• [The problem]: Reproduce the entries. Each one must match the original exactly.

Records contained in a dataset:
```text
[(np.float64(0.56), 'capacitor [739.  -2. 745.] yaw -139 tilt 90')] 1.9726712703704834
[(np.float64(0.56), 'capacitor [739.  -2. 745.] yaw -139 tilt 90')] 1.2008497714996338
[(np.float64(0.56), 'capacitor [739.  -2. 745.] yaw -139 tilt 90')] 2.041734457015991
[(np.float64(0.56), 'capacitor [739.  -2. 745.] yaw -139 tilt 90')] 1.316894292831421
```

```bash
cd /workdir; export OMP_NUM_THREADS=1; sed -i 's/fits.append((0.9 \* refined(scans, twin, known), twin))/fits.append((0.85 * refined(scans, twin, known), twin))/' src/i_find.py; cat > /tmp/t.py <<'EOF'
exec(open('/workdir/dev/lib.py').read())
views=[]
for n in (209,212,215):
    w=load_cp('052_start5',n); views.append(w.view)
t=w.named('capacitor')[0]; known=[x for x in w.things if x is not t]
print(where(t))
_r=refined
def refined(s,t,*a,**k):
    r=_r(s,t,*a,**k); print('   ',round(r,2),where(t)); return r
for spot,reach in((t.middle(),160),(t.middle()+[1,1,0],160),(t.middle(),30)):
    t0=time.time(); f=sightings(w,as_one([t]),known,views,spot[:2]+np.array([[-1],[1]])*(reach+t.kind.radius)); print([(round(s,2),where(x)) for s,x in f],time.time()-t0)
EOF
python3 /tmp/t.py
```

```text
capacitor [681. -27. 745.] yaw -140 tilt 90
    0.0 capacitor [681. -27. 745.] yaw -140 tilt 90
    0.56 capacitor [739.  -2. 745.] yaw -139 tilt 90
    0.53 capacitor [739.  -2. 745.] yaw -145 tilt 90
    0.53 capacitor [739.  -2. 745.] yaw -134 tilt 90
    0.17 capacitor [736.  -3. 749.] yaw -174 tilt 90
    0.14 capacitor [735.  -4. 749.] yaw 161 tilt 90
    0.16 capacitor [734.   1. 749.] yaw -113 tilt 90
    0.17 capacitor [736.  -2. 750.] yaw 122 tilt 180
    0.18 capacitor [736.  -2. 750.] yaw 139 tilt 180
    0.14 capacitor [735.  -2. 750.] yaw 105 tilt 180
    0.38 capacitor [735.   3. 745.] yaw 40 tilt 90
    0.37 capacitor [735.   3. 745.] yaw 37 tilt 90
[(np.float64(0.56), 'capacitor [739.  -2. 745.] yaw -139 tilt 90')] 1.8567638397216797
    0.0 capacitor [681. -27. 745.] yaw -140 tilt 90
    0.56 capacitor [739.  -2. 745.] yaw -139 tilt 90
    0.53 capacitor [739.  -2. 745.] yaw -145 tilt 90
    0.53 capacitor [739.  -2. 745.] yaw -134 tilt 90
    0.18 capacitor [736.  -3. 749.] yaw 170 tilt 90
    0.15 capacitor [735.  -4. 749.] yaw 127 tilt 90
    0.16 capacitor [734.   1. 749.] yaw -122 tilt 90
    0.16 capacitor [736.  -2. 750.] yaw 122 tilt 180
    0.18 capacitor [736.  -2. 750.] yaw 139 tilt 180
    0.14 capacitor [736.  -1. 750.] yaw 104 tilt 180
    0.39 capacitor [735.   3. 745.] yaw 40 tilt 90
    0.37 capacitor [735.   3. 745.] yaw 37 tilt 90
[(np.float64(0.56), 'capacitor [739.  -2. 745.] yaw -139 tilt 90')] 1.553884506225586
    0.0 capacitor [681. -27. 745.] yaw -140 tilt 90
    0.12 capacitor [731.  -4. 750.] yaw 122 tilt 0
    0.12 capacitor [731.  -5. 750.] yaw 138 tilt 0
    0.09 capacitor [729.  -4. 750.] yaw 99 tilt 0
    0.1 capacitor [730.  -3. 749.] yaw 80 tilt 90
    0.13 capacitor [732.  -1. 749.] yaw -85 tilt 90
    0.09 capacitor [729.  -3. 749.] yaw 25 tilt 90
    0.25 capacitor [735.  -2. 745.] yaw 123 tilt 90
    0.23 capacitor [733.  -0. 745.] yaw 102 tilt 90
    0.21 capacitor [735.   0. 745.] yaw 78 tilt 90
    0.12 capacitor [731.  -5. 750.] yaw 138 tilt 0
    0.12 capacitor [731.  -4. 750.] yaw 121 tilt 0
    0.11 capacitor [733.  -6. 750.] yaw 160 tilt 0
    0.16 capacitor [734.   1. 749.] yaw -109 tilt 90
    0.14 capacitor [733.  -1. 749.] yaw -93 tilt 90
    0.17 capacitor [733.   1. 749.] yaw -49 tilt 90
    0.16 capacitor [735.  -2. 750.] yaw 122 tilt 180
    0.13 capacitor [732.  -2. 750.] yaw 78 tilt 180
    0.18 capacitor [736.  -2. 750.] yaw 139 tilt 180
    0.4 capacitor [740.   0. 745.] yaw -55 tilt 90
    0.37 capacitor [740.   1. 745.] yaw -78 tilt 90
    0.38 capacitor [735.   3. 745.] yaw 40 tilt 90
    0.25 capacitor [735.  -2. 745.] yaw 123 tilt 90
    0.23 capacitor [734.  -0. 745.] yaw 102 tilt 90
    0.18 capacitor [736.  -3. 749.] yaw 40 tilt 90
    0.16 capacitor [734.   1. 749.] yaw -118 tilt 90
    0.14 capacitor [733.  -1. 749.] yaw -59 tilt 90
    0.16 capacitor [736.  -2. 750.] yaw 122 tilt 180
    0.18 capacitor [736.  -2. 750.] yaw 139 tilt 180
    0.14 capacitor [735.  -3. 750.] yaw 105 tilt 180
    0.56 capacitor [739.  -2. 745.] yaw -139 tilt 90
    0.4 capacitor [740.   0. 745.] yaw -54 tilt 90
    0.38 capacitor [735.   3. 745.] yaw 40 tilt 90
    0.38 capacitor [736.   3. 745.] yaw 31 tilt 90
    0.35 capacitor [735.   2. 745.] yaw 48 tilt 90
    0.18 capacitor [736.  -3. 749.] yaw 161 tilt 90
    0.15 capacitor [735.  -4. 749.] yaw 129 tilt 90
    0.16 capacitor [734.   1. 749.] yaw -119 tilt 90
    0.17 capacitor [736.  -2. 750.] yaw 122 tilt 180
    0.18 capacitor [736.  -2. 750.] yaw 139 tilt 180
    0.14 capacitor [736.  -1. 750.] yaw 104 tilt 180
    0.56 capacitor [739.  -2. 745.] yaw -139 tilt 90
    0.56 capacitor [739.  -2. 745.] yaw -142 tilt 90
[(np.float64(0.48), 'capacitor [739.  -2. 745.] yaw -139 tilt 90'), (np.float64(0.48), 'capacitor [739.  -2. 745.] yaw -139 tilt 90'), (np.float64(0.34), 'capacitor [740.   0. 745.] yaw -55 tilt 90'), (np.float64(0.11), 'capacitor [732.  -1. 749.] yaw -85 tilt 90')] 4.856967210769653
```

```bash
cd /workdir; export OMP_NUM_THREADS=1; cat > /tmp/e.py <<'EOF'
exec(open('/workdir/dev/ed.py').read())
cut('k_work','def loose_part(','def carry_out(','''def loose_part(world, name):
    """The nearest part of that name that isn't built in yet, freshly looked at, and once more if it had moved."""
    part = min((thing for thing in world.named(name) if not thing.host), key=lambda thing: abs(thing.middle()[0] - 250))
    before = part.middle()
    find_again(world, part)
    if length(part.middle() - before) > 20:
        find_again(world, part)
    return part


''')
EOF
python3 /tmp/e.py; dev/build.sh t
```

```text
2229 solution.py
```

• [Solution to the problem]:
```text
[(np.float64(0.56), 'capacitor [739.  -2. 745.] yaw -139 tilt 90')] 1.9726712703704834
[(np.float64(0.56), 'capacitor [739.  -2. 745.] yaw -139 tilt 90')] 1.2008497714996338
[(np.float64(0.56), 'capacitor [739.  -2. 745.] yaw -139 tilt 90')] 2.041734457015991
[(np.float64(0.56), 'capacitor [739.  -2. 745.] yaw -139 tilt 90')] 1.316894292831421
```

```bash
cd /workdir; export OMP_NUM_THREADS=1; sed -i 's/fits.append((0.9 \* refined(scans, twin, known), twin))/fits.append((0.85 * refined(scans, twin, known), twin))/' src/i_find.py; cat > /tmp/t.py <<'EOF'
exec(open('/workdir/dev/lib.py').read())
views=[]
for n in (209,212,215):
    w=load_cp('052_start5',n); views.append(w.view)
t=w.named('capacitor')[0]; known=[x for x in w.things if x is not t]
print(where(t))
_r=refined
def refined(s,t,*a,**k):
    r=_r(s,t,*a,**k); print('   ',round(r,2),where(t)); return r
for spot,reach in((t.middle(),160),(t.middle()+[1,1,0],160),(t.middle(),30)):
    t0=time.time(); f=sightings(w,as_one([t]),known,views,spot[:2]+np.array([[-1],[1]])*(reach+t.kind.radius)); print([(round(s,2),where(x)) for s,x in f],time.time()-t0)
EOF
python3 /tmp/t.py
```

```text
capacitor [681. -27. 745.] yaw -140 tilt 90
    0.0 capacitor [681. -27. 745.] yaw -140 tilt 90
    0.56 capacitor [739.  -2. 745.] yaw -139 tilt 90
    0.53 capacitor [739.  -2. 745.] yaw -145 tilt 90
    0.53 capacitor [739.  -2. 745.] yaw -134 tilt 90
    0.17 capacitor [736.  -3. 749.] yaw -174 tilt 90
    0.14 capacitor [735.  -4. 749.] yaw 161 tilt 90
    0.16 capacitor [734.   1. 749.] yaw -113 tilt 90
    0.17 capacitor [736.  -2. 750.] yaw 122 tilt 180
    0.18 capacitor [736.  -2. 750.] yaw 139 tilt 180
    0.14 capacitor [735.  -2. 750.] yaw 105 tilt 180
    0.38 capacitor [735.   3. 745.] yaw 40 tilt 90
    0.37 capacitor [735.   3. 745.] yaw 37 tilt 90
[(np.float64(0.56), 'capacitor [739.  -2. 745.] yaw -139 tilt 90')] 1.8567638397216797
    0.0 capacitor [681. -27. 745.] yaw -140 tilt 90
    0.56 capacitor [739.  -2. 745.] yaw -139 tilt 90
    0.53 capacitor [739.  -2. 745.] yaw -145 tilt 90
    0.53 capacitor [739.  -2. 745.] yaw -134 tilt 90
    0.18 capacitor [736.  -3. 749.] yaw 170 tilt 90
    0.15 capacitor [735.  -4. 749.] yaw 127 tilt 90
    0.16 capacitor [734.   1. 749.] yaw -122 tilt 90
    0.16 capacitor [736.  -2. 750.] yaw 122 tilt 180
    0.18 capacitor [736.  -2. 750.] yaw 139 tilt 180
    0.14 capacitor [736.  -1. 750.] yaw 104 tilt 180
    0.39 capacitor [735.   3. 745.] yaw 40 tilt 90
    0.37 capacitor [735.   3. 745.] yaw 37 tilt 90
[(np.float64(0.56), 'capacitor [739.  -2. 745.] yaw -139 tilt 90')] 1.553884506225586
    0.0 capacitor [681. -27. 745.] yaw -140 tilt 90
    0.12 capacitor [731.  -4. 750.] yaw 122 tilt 0
    0.12 capacitor [731.  -5. 750.] yaw 138 tilt 0
    0.09 capacitor [729.  -4. 750.] yaw 99 tilt 0
    0.1 capacitor [730.  -3. 749.] yaw 80 tilt 90
    0.13 capacitor [732.  -1. 749.] yaw -85 tilt 90
    0.09 capacitor [729.  -3. 749.] yaw 25 tilt 90
    0.25 capacitor [735.  -2. 745.] yaw 123 tilt 90
    0.23 capacitor [733.  -0. 745.] yaw 102 tilt 90
    0.21 capacitor [735.   0. 745.] yaw 78 tilt 90
    0.12 capacitor [731.  -5. 750.] yaw 138 tilt 0
    0.12 capacitor [731.  -4. 750.] yaw 121 tilt 0
    0.11 capacitor [733.  -6. 750.] yaw 160 tilt 0
    0.16 capacitor [734.   1. 749.] yaw -109 tilt 90
    0.14 capacitor [733.  -1. 749.] yaw -93 tilt 90
    0.17 capacitor [733.   1. 749.] yaw -49 tilt 90
    0.16 capacitor [735.  -2. 750.] yaw 122 tilt 180
    0.13 capacitor [732.  -2. 750.] yaw 78 tilt 180
    0.18 capacitor [736.  -2. 750.] yaw 139 tilt 180
    0.4 capacitor [740.   0. 745.] yaw -55 tilt 90
    0.37 capacitor [740.   1. 745.] yaw -78 tilt 90
    0.38 capacitor [735.   3. 745.] yaw 40 tilt 90
    0.25 capacitor [735.  -2. 745.] yaw 123 tilt 90
    0.23 capacitor [734.  -0. 745.] yaw 102 tilt 90
    0.18 capacitor [736.  -3. 749.] yaw 40 tilt 90
    0.16 capacitor [734.   1. 749.] yaw -118 tilt 90
    0.14 capacitor [733.  -1. 749.] yaw -59 tilt 90
    0.16 capacitor [736.  -2. 750.] yaw 122 tilt 180
    0.18 capacitor [736.  -2. 750.] yaw 139 tilt 180
    0.14 capacitor [735.  -3. 750.] yaw 105 tilt 180
    0.56 capacitor [739.  -2. 745.] yaw -139 tilt 90
    0.4 capacitor [740.   0. 745.] yaw -54 tilt 90
    0.38 capacitor [735.   3. 745.] yaw 40 tilt 90
    0.38 capacitor [736.   3. 745.] yaw 31 tilt 90
    0.35 capacitor [735.   2. 745.] yaw 48 tilt 90
    0.18 capacitor [736.  -3. 749.] yaw 161 tilt 90
    0.15 capacitor [735.  -4. 749.] yaw 129 tilt 90
    0.16 capacitor [734.   1. 749.] yaw -119 tilt 90
    0.17 capacitor [736.  -2. 750.] yaw 122 tilt 180
    0.18 capacitor [736.  -2. 750.] yaw 139 tilt 180
    0.14 capacitor [736.  -1. 750.] yaw 104 tilt 180
    0.56 capacitor [739.  -2. 745.] yaw -139 tilt 90
    0.56 capacitor [739.  -2. 745.] yaw -142 tilt 90
[(np.float64(0.48), 'capacitor [739.  -2. 745.] yaw -139 tilt 90'), (np.float64(0.48), 'capacitor [739.  -2. 745.] yaw -139 tilt 90'), (np.float64(0.34), 'capacitor [740.   0. 745.] yaw -55 tilt 90'), (np.float64(0.11), 'capacitor [732.  -1. 749.] yaw -85 tilt 90')] 4.856967210769653
```

```bash
cd /workdir; export OMP_NUM_THREADS=1; cat > /tmp/e.py <<'EOF'
exec(open('/workdir/dev/ed.py').read())
cut('k_work','def loose_part(','def carry_out(','''def loose_part(world, name):
    """The nearest part of that name that isn't built in yet, freshly looked at, and once more if it had moved."""
    part = min((thing for thing in world.named(name) if not thing.host), key=lambda thing: abs(thing.middle()[0] - 250))
    before = part.middle()
    find_again(world, part)
    if length(part.middle() - before) > 20:
        find_again(world, part)
    return part


''')
EOF
python3 /tmp/e.py; dev/build.sh t
```

```text
2229 solution.py
```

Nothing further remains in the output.